Предыстория разгрома Таузера потрясла слушателей. Шатиман, не имея поддержки в Таузере, приблизил к себе пришлых людей. В большинстве своем это были ассоны, давно покинувшие родину и долгое время пропадавшие на чужбине. В попытках спасти расползающееся хозяйство он призвал на место своей правой руки одного из таких скитальцев, некоего Гир-Гира, настолько давно покинувшего отчизну, что его мало кто помнил. Этот ассон удачно женился на ксаурке из Оксама, после чего его дела пошли в гору. Вскоре ему удалось стать довольно влиятельным чиновником при ксаурском дворе.
Однако, по слухам, к старости его положение пошатнулось. Поэтому когда теплое местечко стало уползать к приближенному к стопам царя молодому сопернику, предложение Шатимана оказалось как нельзя более кстати.

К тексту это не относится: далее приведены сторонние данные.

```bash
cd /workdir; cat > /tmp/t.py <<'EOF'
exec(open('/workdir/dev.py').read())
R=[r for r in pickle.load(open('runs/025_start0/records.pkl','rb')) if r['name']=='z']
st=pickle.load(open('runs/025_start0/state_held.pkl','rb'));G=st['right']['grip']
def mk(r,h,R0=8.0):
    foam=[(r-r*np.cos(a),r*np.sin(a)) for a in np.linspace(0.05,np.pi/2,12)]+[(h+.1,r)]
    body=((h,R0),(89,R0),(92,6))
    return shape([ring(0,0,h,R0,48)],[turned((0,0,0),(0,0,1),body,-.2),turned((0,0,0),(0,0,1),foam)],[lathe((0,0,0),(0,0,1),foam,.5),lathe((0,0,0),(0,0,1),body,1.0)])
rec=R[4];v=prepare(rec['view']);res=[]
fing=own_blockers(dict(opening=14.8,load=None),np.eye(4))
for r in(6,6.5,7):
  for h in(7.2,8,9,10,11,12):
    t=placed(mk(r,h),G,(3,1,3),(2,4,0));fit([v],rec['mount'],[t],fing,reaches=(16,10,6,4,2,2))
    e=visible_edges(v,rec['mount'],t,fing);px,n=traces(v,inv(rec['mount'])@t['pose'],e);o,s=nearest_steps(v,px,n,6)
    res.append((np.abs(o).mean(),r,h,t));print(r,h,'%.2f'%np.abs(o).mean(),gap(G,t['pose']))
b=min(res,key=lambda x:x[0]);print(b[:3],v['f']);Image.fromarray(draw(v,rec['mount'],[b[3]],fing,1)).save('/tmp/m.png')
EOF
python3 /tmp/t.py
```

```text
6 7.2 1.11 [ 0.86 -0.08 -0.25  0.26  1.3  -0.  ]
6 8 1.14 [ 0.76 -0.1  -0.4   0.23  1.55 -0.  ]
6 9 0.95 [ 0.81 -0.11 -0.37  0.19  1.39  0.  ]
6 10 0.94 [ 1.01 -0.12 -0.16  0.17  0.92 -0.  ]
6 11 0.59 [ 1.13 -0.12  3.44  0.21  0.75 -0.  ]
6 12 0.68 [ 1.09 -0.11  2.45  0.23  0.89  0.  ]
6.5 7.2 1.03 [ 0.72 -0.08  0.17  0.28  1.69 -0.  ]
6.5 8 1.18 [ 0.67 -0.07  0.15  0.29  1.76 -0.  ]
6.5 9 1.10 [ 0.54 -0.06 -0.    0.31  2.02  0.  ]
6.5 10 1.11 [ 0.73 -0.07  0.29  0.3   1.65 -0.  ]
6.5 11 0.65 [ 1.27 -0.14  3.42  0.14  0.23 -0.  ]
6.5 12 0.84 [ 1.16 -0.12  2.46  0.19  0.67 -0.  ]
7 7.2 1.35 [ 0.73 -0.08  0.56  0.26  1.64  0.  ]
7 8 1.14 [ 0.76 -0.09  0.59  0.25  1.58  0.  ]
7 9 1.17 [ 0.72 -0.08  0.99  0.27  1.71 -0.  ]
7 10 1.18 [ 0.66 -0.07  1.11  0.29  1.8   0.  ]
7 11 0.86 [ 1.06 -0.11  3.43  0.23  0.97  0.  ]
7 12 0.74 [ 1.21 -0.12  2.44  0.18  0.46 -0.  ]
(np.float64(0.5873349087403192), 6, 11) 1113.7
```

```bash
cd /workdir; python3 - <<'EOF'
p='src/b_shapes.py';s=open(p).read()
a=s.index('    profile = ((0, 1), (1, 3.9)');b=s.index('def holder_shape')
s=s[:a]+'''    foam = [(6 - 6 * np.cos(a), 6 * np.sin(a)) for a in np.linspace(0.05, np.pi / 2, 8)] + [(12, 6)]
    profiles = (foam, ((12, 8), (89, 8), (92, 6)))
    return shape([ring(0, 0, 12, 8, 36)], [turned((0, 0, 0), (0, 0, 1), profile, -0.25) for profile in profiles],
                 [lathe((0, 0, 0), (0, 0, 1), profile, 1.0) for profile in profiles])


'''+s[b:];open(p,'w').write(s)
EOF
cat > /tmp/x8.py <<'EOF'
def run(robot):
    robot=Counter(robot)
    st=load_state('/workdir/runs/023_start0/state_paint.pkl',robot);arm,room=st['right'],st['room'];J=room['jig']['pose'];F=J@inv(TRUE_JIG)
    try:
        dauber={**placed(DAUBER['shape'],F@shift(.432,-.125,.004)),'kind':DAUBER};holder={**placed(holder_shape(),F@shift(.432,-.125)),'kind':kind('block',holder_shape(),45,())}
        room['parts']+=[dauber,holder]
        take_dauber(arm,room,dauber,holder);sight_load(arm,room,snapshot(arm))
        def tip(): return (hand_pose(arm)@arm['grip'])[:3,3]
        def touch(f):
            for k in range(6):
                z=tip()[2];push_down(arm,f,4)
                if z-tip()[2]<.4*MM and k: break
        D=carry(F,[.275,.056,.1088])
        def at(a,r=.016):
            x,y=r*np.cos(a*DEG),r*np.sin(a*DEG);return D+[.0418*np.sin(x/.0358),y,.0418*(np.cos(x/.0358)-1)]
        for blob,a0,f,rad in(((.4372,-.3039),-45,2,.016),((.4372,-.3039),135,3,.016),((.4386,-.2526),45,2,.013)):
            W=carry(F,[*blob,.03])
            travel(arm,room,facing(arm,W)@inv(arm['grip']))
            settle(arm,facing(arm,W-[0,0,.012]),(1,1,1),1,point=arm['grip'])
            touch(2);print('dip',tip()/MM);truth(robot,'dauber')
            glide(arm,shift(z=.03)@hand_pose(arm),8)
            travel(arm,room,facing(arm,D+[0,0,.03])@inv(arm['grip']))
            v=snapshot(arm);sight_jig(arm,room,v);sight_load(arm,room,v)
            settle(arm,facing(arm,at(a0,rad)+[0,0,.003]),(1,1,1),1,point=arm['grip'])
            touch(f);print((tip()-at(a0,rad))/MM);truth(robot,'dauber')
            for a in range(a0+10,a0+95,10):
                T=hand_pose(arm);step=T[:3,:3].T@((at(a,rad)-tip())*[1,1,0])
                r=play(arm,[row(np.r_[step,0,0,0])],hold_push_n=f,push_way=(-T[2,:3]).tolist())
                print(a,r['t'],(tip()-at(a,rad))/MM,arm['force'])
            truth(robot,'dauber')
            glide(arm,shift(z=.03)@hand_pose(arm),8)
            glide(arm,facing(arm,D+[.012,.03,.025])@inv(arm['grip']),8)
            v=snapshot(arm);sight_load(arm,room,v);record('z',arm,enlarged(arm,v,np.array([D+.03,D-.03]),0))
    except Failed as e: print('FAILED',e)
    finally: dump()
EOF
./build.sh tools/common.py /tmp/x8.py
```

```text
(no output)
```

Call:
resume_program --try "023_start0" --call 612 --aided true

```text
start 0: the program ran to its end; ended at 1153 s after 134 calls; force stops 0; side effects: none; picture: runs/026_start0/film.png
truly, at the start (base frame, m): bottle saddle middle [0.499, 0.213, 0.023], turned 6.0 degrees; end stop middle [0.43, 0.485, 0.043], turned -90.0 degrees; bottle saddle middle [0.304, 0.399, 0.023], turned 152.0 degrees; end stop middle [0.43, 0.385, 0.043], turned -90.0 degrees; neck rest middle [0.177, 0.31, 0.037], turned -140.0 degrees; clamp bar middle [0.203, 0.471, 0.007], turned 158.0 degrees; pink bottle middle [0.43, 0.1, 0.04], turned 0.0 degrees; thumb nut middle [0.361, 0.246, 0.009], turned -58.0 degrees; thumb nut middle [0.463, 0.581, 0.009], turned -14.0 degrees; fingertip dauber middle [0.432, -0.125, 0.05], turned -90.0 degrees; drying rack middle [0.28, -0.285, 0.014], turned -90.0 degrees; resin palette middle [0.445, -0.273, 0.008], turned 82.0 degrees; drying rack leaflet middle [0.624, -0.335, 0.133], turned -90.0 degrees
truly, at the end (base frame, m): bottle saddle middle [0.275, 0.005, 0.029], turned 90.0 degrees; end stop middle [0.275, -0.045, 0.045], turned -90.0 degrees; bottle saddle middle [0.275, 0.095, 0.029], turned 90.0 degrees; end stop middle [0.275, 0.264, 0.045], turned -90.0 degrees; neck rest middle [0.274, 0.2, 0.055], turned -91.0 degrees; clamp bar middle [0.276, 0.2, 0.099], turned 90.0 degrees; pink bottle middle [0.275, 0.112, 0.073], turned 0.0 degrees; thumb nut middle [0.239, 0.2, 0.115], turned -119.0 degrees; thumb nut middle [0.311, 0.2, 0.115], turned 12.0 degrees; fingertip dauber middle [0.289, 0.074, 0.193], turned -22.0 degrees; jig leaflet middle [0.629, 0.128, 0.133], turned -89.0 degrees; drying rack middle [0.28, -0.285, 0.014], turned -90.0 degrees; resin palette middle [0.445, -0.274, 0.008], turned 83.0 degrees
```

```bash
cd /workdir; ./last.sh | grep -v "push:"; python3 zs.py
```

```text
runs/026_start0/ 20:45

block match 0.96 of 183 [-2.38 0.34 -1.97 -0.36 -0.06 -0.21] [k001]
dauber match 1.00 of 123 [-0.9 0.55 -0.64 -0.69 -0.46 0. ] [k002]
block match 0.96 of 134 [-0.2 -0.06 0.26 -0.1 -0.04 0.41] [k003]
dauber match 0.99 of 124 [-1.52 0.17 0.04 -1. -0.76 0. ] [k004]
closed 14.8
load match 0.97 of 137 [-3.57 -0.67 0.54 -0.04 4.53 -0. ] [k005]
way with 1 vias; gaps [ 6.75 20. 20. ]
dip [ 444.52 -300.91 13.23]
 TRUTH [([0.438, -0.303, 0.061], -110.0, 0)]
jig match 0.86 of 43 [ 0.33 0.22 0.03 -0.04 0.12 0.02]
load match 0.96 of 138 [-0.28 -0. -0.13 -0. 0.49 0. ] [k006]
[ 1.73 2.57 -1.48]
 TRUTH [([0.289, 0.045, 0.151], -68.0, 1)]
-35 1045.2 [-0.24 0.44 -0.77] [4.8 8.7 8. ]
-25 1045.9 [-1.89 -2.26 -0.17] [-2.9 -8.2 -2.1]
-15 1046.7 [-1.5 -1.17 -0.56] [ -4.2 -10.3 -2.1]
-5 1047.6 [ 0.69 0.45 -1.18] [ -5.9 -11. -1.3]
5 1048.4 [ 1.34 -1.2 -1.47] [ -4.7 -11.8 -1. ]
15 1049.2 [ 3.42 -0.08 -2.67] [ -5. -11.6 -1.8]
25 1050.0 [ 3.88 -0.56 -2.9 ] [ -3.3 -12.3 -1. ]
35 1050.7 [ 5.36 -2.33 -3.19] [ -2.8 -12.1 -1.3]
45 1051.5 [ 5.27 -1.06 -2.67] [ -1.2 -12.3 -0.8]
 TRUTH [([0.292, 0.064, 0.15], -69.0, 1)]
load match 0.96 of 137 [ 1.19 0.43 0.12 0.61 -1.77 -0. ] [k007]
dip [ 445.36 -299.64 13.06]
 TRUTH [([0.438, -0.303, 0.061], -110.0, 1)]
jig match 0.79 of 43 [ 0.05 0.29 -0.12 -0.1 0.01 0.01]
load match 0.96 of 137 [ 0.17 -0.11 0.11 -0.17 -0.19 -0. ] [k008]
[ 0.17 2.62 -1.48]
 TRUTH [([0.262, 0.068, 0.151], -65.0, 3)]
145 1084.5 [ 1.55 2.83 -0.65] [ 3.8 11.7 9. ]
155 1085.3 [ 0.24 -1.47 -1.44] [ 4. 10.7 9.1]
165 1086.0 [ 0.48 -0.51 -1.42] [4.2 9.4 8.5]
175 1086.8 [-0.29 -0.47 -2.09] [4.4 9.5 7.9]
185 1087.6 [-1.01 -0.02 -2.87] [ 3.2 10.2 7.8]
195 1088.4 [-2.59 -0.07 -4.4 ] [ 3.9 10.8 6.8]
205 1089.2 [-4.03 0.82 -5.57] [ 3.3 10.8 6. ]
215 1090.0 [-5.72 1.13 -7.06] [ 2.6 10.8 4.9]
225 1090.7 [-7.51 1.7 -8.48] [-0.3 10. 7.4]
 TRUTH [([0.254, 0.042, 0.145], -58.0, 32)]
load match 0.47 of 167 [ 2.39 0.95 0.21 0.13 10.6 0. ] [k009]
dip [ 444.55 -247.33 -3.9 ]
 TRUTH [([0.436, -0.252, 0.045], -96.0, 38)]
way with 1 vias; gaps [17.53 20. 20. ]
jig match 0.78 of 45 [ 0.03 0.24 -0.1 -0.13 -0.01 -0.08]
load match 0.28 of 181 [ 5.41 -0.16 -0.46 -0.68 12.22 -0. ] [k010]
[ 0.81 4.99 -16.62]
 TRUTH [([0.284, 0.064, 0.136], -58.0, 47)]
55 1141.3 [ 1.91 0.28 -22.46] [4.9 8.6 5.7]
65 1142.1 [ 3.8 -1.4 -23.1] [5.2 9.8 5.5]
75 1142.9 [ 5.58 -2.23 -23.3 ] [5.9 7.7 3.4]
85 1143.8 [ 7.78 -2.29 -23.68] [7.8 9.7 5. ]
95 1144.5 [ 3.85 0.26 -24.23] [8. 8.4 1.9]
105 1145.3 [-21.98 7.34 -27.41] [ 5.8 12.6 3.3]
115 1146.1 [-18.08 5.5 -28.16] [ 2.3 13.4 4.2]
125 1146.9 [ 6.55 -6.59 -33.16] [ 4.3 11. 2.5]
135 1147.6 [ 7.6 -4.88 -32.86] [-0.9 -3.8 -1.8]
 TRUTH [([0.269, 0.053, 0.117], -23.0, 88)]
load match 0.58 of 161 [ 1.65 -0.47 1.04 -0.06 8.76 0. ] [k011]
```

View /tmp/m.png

Улыбчивый и красноречивый новый управитель начал с того, что объездил весь Восточный Таузер, встречаясь с населением. Искреннее негодование в адрес мздоимства и хамства дворовой челяди и сетования по поводу унизительных, на его взгляд условий жизни соплеменников перемежались заверениями в том, что его усилиями будет наведен порядок. Народ настолько проникся симпатиями к Гир-Гиру, что даже последовавшие заявления о полном невежестве соплеменников в управлении и всеобщей лености были благосклонно приняты обществом. Все отнесли эти обвинения ко двору. Так началось внедрение во власть чуждых Таузеру людей. Ко времени вторжения Ксаура в окружении Шатимана осталось всего два ассона из Таузера. Все теплые еста заняли возвратившиеся из Оксама эмигранты, и даже ксауры.
При этом, до самой войны Гир-Гир продолжал пользоваться популярностью. Даже напряженная обстановка на границе не смогла этому помешать. Отрезвление, как всегда, наступило слишком поздно.
Тебед с товарищами продолжали молчать. Одно дело — сухие донесения верных людей. Совершенно по иному воспринимались известные всем события из уст человека, для которого эта бесконечная череда предательств стала личной трагедией.
Последовавшие за этим описание сражений, спешного бегства населения, и даже эпизоды с предательством Шатимана не произвели такого удручающего впечатления, как картины медленного разложения Таузерской верхушки.
— Тридцать тысяч человек… — пробормотал Атаджок, нарушив затянувшееся молчание. Он даже не заметил, что произнес это вслух.
— Тридцать четыре тысячи семьсот двадцать человек. — машинально уточнил Тебед, тоже, судя по всему блуждающий в своих мыслях.